«Глупо и дерзко называть природой то, что нельзя обнаружить ни в акте, ни в потенции вещей, и называть порядок вещей божественным, как будто бы природа и бог суть два противоположных начала» (16, стр. 193). Таким образом, природа и бог совпадают, они одно начало вещей. Природа не мыслится Ноланцем вне действительного существования вещей, а «порядок вещей», отождествляемый с богом, и есть сама природа: «Бесконечный свет, существующий без тела, — химера» (16, стр. 310).
Тождественные между собой понятия природы и бога суть не что иное, как этот «порядок», или «закон», как внутренняя совокупность естественных законов, свойственных материальному миру: «Природа есть или ничто, или божественное могущество, воздействующее изнутри на материю, и запечатленный во всем вечный порядок…» (16, стр. 193). «Природа не что иное, как сила, воплощенная в вещах, и закон, по которому все вещи совершают свой собственный ход» (16, стр. 310).

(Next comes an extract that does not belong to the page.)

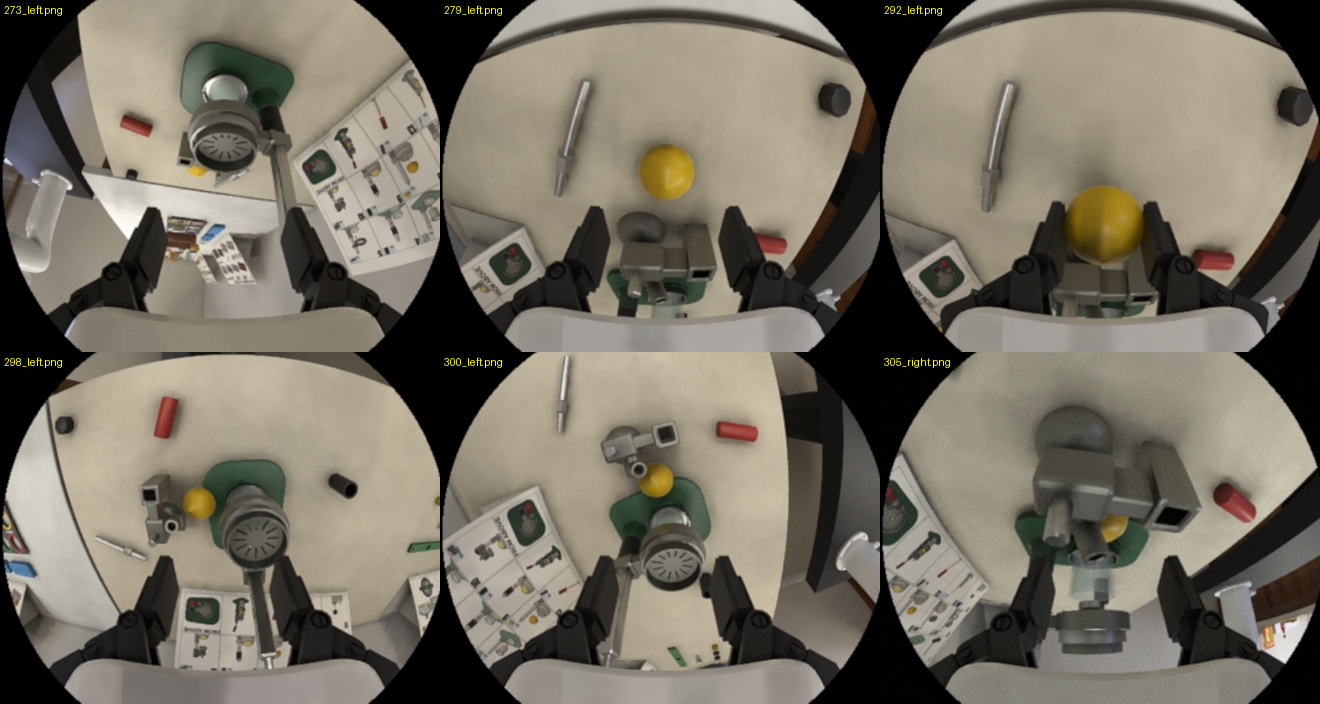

Таким образом, бог — синоним природы, понимаемой не как совокупность вещей материального мира, а как совокупность заключенных в этом мире внутренних законов движения и развития. Главной задачей философии и науки Бруно считал проникновение в глубь материального мира, установление за внешним калейдоскопом вещей и явлений внутренних закономерностей. Материя находится в вечном движении, движутся небесные тела, смещаются моря и горы, приливы сменяются отливами. Статичной картине мира, закрепленной в схоластической системе томизма, Ноланец противопоставил динамическую картину всеобщего изменения и движения, но движения не случайного, а подчиняемого внутренней необходимости.
Итак, закон движения материи — это и есть природа, это и есть тождественный ей бог. Однако Бруно не ограничился пантеистическим отождествлением бога с природой, но пошел значительно дальше.
Более углубленное изучение философского наследия Джордано Бруно позволяет уточнить характеристику его пантеизма[4]. Особенно ценны в этом отношении последние главы философского завещания Ноланца — его франкфуртской поэмы «О безмерном и неисчислимых». Именно эти главы являются, на наш взгляд, ключом к пониманию «философии рассвета».
В последней главе VIII книги поэмы[5] речь идет уже не только об отождествлении природы и бога как единого понятия для определения совокупности природных законов. Бруно делает здесь дальнейший шаг по пути преодоления пантеистической непоследовательности своего материализма. Он ставит вопрос о соотношении материи как совокупности вещей материального мира и природы-бога как совокупности ее внутренних законов. Иными словами, речь идет о соотношении явления и сущности, ибо обособление природы-бога от материального мира находило свое гносеологическое объяснение именно в этом противопоставлении, в отрыве материи от внутренних законов ее движения, явления — от сущности вещей.
«Бог… находится во всем и повсюду, не вне и не над, но в качестве наиприсутствующего», — говорит Бруно, и необходимо подчеркнуть, что речь здесь идет не об отношении бога к природе (они тождественны), а об отношении бога-природы к материи. «Ибо не существует как бы нисходящего свыше подателя форм, который бы извне образовывал вещи и давал им порядок.
Искусство во время творчества рассуждает, мыслит. Природа без рассуждения действует безгранично быстро. Искусство имеет дело с чуждой материей, природа — со своей собственной. Искусство находится вне материи, природа — внутри материи; более того: она сама есть материя.
Итак, материя все производит из собственного лона, так как природа сама есть внутренний мастер, живое искусство… она есть двигатель, действующий изнутри» (прил., стр. 185–186).
Этот внутренний двигатель не существует вне материи, независимо от материи; отвергая схоластические, абстрактные «сущности», Бруно писал: «Подобно тому как нет сущности вне и над сущим, нет природы вне природных вещей» (прил., стр. 185). Не существует
Таким образом, бог не только отождествлен с природой в философии Бруно, он сведен к логической абстракции, общему понятию для обозначения внутренних сил материи, ее законов. Ноланец подрывал гносеологические корни идеализма — отрыв общих понятий, абстракций от материального мира. Логическое, метафизическое и метафорическое Бруно считал синонимами (см. 16, стр. 257). Глубокий анализ терминологии Бруно, осуществленный польским историком-марксистом Анджеем Новицким, позволил прийти к выводу о том, что само понятие бог Бруно относил к числу метафорических образов (см. 78, стр. 179).